Evasion Tactics That Make This Hard to Catch
The malware has some nasty tricks up its sleeve. It checks for Russian locales and environments before executing, which suggests the attackers are trying to avoid detection in certain regions. It also detects security tools like StepSecurity Harden-Runner and skips execution if it's present.
Persistence is established through systemd services on Linux, LaunchAgents on macOS, and even GitHub workflow files and Claude/MCP configuration files. So once it gets in, it doesn't just stay in your Python environment — it spreads to your system level and the CI/CD pipelines.
This is the part that keeps me up at night. The goal here isn't just to steal secrets from one machine. It's to compromise software development workflows so the malware can propagate further. Teams using CI/CD pipelines and shared development environments are sitting ducks.
What You Need to Do Right Now
If your organization installed any of the affected packages, Socket's recommendation is straightforward: rotate all secrets and restore environments from safe backups. Don't try to clean the infection — just nuke it and start fresh.

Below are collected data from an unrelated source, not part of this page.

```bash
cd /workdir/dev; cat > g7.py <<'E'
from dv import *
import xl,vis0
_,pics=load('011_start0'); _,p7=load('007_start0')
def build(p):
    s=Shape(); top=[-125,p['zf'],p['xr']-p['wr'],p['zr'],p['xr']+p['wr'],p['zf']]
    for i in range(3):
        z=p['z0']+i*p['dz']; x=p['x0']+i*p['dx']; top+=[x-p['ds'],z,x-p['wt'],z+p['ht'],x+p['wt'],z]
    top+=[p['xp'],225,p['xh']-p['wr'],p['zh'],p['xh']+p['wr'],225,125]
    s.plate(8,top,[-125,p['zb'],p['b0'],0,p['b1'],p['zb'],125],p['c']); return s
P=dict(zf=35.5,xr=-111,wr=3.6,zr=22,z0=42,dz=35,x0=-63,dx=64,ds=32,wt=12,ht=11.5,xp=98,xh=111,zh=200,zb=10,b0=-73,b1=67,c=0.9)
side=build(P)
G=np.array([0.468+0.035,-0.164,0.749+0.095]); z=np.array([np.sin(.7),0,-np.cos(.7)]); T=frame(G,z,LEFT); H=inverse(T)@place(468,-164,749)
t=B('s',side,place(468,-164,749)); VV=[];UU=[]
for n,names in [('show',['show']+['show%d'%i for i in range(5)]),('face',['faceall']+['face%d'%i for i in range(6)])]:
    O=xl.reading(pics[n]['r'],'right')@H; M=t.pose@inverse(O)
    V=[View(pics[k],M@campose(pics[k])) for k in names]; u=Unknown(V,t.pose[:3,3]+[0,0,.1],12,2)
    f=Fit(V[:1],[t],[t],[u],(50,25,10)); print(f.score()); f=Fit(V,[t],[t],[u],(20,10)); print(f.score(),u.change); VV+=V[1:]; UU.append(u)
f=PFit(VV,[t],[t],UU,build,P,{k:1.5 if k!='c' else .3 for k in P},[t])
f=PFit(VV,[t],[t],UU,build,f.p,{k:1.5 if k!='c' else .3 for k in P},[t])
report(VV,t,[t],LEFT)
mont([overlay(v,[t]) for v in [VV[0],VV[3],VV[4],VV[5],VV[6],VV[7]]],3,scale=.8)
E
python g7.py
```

For everyone else, here's what to watch for:
- Python packages containing executable
.pthstartup hooks — that's your first red flag - Unexpected downloads of the Bun JavaScript runtime from GitHub during package installation
- Process chains where Python launches Bun to execute
_index.js - Anomalous outbound HTTPS connections to unknown endpoints
- New GitHub repositories created by CI/CD workflows that you didn't authorize
The broader Shai-Hulud campaign, named after the giant sandworm from Frank Herbert's Dune, now shows 453 malicious artifacts in Socket's tracking. This isn't an isolated incident — it's part of a sustained campaign targeting the Python ecosystem, and science packages are just the latest target.
The takeaway? Trust nothing. Verify everything. And for the love of all that's holy, pin your dependencies and audit what actually gets installed in your environments.